Opinion
No. 350148
07-30-2020
If this opinion indicates that it is "FOR PUBLICATION," it is subject to revision until final publication in the Michigan Appeals Reports. UNPUBLISHED Wayne Circuit Court Family Division
LC No. 17-001923-DL Before: MARKEY, P.J., and M. J. KELLY and BOONSTRA, JJ. PER CURIAM.
Respondent appeals by right the April 9, 2019 dispositional order of the trial court holding that respondent had violated his in-home juvenile probation, placing him on out-of-home juvenile probation, and removing him from his parents' home. However, on appeal, respondent raises no argument with respect to that order, but instead challenges the April 4, 2018 order of adjudication placing him on in-home juvenile probation. We conclude that this challenge is not properly before this Court, and therefore affirm.
I. PERTINENT FACTS AND PROCEDURAL HISTORY
Respondent, a juvenile at the time of the proceedings below, was the subject of a juvenile delinquency petition filed in 2017. Petitioner alleged that respondent had assaulted or assaulted and battered, see MCL 750.81, a gas station store clerk during an altercation that arose after the store clerk asked him to leave the premises.
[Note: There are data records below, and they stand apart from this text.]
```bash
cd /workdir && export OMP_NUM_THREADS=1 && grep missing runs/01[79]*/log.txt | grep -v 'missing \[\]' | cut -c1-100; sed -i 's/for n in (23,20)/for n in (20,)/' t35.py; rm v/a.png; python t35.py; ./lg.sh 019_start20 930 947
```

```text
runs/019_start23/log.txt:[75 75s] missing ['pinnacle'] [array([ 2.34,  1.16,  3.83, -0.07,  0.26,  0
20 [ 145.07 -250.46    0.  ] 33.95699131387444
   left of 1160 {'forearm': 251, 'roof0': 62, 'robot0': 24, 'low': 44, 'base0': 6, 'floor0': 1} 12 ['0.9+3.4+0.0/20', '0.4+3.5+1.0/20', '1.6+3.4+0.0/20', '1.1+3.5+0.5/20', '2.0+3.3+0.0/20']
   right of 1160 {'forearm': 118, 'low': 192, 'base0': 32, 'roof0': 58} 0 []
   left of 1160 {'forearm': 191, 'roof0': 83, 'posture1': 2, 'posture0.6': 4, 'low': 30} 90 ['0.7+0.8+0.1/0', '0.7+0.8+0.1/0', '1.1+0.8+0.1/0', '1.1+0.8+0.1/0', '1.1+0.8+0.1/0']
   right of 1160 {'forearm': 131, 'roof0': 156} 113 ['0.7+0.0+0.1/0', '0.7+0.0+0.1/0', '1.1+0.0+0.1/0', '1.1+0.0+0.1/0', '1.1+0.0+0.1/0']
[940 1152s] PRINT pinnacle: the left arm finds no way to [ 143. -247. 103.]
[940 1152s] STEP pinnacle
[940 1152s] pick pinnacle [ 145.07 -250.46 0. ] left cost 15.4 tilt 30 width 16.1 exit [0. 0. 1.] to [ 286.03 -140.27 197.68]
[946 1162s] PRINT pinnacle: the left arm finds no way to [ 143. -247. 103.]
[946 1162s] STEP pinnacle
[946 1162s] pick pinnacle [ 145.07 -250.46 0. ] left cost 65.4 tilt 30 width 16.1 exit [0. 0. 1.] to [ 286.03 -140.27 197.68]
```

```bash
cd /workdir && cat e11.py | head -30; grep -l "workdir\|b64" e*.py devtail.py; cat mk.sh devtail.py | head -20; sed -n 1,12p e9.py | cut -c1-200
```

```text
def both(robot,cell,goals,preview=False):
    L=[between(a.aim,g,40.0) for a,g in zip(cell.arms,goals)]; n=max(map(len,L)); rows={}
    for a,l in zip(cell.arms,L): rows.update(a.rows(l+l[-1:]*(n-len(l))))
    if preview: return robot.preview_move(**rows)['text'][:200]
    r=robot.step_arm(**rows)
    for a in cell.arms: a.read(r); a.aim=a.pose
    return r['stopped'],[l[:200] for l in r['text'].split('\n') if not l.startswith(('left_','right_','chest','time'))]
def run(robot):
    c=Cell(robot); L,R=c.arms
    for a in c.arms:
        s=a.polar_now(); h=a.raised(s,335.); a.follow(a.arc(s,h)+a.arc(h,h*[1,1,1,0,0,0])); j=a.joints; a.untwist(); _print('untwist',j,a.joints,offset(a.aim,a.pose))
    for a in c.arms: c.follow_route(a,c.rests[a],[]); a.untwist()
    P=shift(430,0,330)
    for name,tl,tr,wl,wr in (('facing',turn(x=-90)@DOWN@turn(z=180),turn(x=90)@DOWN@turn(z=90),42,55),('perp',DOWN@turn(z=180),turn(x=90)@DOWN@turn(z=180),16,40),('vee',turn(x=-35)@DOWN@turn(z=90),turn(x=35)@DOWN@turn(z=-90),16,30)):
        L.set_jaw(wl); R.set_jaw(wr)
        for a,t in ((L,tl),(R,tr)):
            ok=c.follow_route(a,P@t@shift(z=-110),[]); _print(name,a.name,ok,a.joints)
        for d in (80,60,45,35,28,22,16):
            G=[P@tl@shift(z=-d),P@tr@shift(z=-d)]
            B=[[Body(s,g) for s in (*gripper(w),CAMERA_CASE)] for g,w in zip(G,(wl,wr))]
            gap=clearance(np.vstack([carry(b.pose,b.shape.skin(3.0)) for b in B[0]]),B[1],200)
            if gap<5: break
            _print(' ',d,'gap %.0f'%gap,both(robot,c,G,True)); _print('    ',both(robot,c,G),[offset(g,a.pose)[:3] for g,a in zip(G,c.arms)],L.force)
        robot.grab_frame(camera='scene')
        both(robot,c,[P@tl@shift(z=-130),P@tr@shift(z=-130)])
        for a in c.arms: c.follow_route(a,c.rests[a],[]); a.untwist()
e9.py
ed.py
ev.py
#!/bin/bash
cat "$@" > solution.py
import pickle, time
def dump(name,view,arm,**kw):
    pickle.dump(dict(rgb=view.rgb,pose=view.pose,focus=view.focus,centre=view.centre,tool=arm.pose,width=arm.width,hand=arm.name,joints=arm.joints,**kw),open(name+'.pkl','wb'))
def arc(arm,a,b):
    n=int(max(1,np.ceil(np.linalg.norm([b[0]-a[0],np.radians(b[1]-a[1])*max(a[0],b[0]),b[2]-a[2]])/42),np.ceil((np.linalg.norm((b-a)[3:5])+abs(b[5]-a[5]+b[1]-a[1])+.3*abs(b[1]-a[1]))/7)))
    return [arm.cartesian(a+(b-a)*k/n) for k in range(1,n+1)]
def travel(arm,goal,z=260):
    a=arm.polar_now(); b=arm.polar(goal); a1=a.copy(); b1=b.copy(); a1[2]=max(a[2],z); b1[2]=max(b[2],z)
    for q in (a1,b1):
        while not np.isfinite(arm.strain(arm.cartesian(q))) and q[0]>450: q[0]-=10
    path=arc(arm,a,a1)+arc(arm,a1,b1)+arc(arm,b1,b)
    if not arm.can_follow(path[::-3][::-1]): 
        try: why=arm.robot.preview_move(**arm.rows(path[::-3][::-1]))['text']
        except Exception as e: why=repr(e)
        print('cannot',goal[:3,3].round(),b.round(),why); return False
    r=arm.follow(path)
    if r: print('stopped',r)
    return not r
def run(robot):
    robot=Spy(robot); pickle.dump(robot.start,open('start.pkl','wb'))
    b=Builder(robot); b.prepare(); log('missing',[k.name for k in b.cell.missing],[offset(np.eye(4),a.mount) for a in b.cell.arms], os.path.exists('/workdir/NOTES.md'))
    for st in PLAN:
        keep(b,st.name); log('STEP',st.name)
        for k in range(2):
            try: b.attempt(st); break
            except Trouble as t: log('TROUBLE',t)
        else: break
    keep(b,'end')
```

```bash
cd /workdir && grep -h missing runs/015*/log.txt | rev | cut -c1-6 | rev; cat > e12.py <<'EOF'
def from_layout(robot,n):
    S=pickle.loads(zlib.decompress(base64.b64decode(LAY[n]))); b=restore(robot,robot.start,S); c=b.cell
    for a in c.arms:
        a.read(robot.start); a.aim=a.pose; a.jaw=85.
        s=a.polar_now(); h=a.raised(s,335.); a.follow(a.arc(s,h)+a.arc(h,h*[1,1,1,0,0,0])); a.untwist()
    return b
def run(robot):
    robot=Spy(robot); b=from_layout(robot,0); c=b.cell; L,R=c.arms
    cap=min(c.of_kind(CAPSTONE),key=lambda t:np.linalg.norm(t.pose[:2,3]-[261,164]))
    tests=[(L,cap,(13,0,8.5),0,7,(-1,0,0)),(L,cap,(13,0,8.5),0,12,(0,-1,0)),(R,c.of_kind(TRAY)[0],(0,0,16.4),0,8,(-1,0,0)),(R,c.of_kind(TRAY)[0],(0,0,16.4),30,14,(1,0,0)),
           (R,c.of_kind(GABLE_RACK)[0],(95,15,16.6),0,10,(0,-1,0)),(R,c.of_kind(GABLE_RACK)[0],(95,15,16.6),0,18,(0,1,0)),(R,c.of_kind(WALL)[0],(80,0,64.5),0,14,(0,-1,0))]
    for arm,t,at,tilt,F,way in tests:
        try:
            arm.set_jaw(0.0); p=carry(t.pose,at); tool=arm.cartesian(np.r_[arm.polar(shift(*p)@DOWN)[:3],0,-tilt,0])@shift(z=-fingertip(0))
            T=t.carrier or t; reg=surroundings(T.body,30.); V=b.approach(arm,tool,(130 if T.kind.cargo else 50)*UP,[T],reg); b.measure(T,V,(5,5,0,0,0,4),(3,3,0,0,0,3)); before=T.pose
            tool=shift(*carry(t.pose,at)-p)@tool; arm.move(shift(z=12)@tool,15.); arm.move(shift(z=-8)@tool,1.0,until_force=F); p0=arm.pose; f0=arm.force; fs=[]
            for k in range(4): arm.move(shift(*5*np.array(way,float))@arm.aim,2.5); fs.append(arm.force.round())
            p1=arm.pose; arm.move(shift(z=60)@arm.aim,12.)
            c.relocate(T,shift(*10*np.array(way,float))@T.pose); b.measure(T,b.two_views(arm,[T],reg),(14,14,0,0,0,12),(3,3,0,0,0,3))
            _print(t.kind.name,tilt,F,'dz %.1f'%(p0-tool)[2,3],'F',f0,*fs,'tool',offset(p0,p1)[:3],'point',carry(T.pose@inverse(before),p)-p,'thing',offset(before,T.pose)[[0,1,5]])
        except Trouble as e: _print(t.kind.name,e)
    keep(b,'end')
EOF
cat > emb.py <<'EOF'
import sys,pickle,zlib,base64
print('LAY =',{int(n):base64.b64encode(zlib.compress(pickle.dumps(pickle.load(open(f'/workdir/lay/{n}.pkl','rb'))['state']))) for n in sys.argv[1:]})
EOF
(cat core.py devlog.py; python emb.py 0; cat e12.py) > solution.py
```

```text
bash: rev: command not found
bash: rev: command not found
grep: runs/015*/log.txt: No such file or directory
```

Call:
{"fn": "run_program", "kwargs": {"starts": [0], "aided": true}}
The trial court held an adjudication hearing on the petition on April 4, 2018. During petitioner's rebuttal closing argument, petitioner moved to amend the petition to add one count of criminal trespass, MCL 750.552. Over respondent's objection, the trial court granted petitioner's oral motion and permitted the amendment of the petition. The trial court then concluded that the evidence presented was insufficient to support a finding that respondent had committed assault or assault and battery, but that respondent had committed criminal trespass. The trial court entered an adjudication order reflecting this finding, and directed that respondent be placed on in- home probation, attend school regularly, receive a neurological examination and psychotherapy, and obtain an updated Individualized Education Plan.
In November 2018, petitioner filed a violation of probation petition, alleging that respondent had failed to comply with the conditions of his probation in several respects, including by testing positive for marijuana and by failing to enroll in or attend several required programs. At the pretrial hearing on the petition, respondent waived his right to trial and admitted that he had used marijuana and failed to enroll in or attend several required programs. Respondent's admissions were confirmed by testimony from respondent's case manager. The trial court determined that respondent had violated his probation and ordered that respondent be placed on out-of-home juvenile probation.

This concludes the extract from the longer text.